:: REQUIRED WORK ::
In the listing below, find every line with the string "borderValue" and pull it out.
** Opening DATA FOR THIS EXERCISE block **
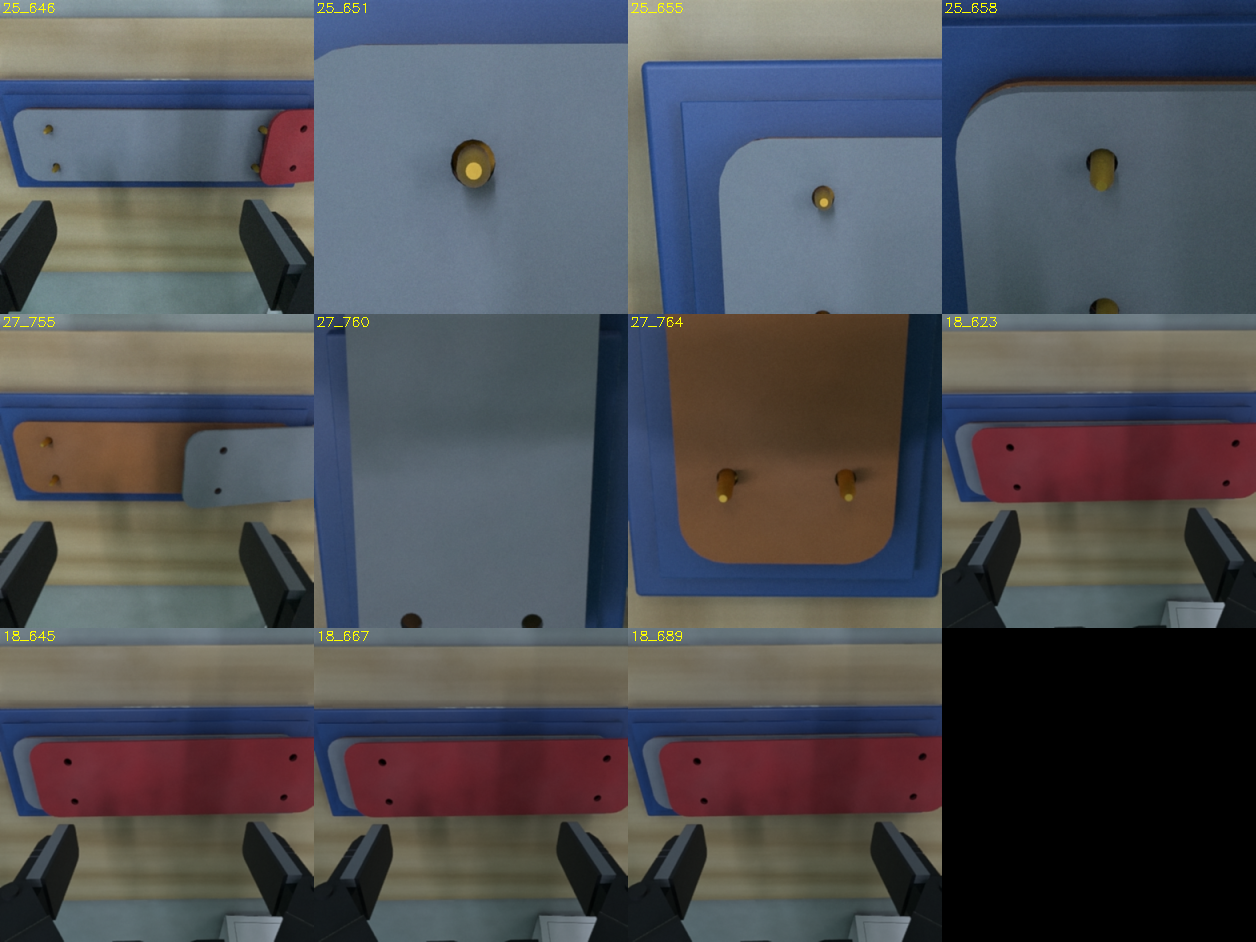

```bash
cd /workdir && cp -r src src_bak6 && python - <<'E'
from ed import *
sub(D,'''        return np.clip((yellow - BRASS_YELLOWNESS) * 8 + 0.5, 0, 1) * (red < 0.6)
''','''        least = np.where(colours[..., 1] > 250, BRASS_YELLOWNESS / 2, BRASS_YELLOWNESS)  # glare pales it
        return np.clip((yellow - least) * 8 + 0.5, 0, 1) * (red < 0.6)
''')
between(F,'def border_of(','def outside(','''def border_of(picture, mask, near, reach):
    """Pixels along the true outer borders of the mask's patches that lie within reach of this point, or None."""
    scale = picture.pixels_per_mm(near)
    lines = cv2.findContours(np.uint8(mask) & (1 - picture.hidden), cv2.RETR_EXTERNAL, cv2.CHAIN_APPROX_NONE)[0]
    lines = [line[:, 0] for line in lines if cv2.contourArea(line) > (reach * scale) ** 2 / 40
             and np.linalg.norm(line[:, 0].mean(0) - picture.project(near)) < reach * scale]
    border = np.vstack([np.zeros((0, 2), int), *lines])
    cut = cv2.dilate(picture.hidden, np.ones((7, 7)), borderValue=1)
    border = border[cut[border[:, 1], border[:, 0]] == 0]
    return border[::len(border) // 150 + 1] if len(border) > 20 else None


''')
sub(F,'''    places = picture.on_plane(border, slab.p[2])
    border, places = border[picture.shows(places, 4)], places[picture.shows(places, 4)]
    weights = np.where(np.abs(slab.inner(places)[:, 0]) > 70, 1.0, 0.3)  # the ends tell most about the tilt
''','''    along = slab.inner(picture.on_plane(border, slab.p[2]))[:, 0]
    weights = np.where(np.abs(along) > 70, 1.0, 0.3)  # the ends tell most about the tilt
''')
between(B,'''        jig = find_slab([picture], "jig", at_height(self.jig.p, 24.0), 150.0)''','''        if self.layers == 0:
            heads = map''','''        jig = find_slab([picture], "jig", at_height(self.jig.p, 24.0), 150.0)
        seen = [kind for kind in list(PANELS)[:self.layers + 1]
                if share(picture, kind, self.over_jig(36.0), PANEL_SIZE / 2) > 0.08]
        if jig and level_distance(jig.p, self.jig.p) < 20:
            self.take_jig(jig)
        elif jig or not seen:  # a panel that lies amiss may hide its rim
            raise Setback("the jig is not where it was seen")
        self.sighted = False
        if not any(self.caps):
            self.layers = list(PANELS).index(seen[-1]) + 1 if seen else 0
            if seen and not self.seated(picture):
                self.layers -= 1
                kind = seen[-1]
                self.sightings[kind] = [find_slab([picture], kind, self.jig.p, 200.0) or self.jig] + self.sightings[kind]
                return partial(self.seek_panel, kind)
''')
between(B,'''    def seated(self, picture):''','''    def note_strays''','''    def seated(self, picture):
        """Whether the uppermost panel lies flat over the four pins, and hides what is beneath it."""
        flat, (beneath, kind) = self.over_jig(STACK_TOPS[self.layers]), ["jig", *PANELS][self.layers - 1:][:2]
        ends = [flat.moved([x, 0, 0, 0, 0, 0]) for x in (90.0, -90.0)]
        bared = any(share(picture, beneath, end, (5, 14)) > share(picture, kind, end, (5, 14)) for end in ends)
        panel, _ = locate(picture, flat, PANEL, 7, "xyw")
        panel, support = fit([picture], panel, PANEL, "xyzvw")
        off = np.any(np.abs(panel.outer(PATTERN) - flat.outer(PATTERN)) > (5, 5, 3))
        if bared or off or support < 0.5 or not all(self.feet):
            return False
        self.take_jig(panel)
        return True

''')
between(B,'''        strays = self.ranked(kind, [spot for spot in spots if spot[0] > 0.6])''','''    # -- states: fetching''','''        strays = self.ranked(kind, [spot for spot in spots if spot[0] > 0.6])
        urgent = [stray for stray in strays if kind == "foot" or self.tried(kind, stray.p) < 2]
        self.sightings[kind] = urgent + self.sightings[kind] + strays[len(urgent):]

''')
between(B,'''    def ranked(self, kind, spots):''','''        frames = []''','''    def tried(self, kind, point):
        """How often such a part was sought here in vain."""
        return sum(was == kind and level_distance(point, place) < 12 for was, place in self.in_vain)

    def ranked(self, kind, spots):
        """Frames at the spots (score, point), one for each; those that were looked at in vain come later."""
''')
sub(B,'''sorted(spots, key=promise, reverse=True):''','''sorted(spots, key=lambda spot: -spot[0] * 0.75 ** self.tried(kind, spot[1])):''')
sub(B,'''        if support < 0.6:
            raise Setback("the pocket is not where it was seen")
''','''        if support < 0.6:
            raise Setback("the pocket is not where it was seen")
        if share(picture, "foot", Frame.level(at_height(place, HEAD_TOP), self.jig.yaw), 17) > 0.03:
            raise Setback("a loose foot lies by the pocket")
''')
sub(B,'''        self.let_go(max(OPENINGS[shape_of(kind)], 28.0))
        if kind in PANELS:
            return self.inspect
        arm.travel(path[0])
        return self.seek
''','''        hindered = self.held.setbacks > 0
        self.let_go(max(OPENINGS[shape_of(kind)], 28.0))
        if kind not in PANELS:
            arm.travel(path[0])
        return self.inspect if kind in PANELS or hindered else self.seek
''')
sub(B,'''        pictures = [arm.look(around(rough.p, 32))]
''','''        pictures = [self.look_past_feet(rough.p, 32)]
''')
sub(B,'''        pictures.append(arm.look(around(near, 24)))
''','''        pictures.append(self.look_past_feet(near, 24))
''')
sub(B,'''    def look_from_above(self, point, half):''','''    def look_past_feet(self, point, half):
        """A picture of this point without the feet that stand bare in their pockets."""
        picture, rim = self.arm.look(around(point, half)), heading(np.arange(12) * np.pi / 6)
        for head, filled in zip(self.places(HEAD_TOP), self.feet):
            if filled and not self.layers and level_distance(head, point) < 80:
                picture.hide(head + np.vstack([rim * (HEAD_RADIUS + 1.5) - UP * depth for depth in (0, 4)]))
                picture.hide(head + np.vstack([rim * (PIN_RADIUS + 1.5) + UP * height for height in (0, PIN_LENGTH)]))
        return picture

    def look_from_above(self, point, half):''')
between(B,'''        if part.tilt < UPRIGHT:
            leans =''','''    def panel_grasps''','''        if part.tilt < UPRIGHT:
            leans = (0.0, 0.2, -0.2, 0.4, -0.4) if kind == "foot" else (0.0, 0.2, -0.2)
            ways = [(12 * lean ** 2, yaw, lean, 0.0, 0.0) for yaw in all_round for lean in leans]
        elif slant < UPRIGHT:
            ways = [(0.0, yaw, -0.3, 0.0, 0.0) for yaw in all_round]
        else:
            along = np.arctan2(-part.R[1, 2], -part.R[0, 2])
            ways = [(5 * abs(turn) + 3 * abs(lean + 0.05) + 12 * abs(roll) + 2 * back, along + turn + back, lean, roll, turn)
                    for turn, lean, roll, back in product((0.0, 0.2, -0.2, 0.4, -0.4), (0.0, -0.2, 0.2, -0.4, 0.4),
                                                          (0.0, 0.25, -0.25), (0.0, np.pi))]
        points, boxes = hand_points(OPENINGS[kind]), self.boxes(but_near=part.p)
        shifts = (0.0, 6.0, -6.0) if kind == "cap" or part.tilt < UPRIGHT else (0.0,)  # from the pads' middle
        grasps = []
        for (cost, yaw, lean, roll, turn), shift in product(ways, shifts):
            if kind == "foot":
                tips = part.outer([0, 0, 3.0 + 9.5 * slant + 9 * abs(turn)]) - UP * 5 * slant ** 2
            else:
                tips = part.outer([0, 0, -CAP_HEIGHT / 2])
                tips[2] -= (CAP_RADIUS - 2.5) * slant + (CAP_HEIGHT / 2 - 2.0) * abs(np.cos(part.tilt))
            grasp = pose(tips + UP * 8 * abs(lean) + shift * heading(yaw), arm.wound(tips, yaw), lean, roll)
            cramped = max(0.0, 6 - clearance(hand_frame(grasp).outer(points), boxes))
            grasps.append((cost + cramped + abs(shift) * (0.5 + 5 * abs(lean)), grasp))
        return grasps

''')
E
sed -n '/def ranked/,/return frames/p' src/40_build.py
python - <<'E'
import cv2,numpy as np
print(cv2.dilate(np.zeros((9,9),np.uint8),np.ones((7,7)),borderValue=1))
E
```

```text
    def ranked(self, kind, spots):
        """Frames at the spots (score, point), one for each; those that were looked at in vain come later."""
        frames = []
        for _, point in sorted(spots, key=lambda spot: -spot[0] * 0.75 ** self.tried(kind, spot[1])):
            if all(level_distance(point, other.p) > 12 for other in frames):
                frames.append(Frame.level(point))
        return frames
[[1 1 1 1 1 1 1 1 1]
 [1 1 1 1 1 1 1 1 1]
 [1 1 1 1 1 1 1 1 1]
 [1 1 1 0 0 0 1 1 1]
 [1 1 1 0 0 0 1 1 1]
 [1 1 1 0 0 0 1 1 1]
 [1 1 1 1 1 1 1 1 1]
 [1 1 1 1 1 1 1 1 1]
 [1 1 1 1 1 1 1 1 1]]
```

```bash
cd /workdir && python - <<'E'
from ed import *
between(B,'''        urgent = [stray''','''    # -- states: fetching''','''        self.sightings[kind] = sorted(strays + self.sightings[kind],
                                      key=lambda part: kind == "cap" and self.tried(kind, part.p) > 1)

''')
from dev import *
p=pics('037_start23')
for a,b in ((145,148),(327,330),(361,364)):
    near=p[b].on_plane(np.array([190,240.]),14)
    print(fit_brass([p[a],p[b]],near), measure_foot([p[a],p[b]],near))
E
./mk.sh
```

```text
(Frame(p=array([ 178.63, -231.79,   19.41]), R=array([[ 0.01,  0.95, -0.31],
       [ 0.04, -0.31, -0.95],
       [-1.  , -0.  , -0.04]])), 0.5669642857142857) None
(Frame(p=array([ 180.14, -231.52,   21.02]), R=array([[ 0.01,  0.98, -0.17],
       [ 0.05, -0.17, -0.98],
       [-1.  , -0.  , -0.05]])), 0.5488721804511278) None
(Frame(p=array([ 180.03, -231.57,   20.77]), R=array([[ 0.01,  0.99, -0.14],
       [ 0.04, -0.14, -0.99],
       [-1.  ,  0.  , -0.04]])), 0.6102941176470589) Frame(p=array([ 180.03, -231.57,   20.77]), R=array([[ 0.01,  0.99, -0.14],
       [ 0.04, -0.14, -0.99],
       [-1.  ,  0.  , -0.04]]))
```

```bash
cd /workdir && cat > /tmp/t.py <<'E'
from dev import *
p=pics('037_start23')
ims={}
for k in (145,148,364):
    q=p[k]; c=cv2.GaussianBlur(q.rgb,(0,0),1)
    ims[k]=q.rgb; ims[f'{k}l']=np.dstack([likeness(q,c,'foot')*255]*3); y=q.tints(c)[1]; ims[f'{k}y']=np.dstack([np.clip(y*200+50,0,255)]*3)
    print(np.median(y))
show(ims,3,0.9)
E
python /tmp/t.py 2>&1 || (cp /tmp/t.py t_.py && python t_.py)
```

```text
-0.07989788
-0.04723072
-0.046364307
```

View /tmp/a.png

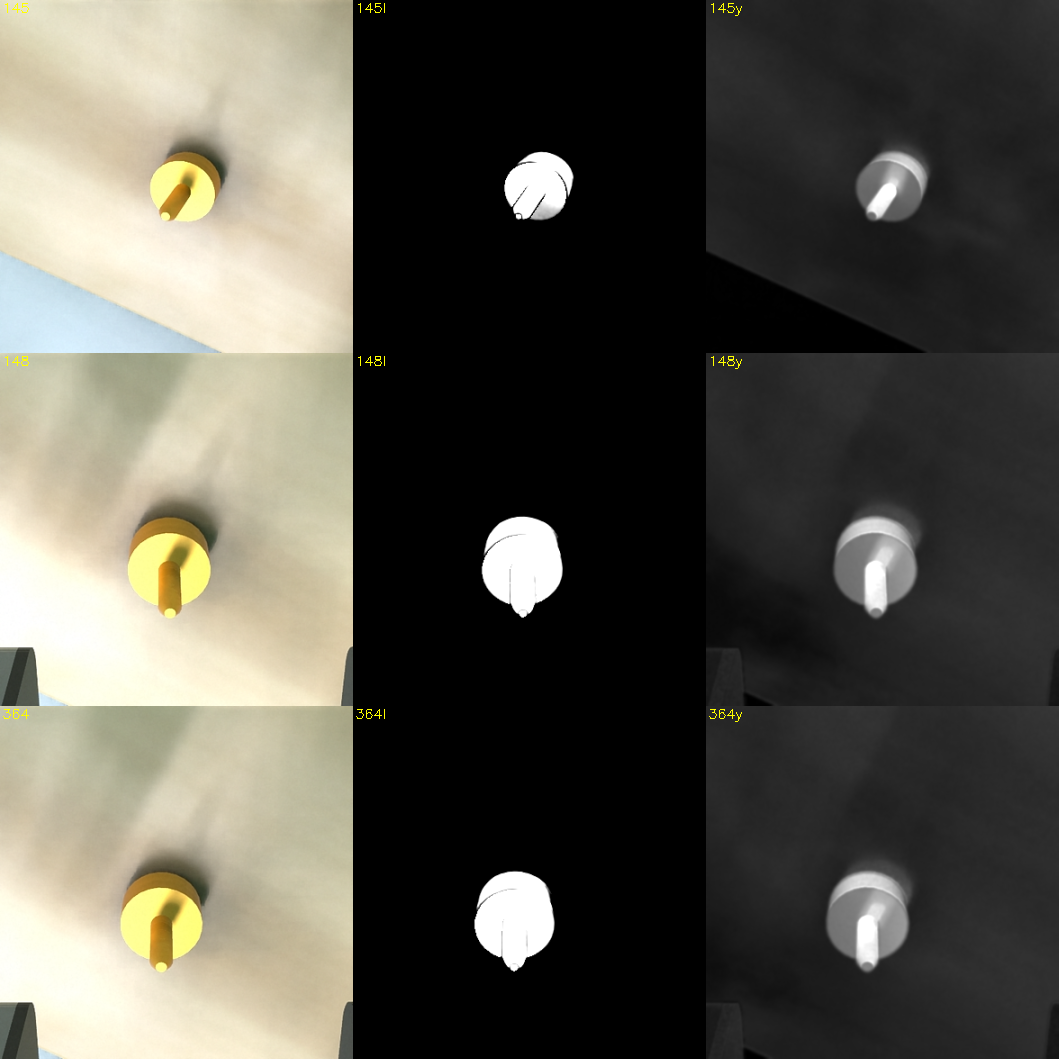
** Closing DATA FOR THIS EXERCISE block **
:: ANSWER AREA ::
    cut = cv2.dilate(picture.hidden, np.ones((7, 7)), borderValue=1)
print(cv2.dilate(np.zeros((9,9),np.uint8),np.ones((7,7)),borderValue=1))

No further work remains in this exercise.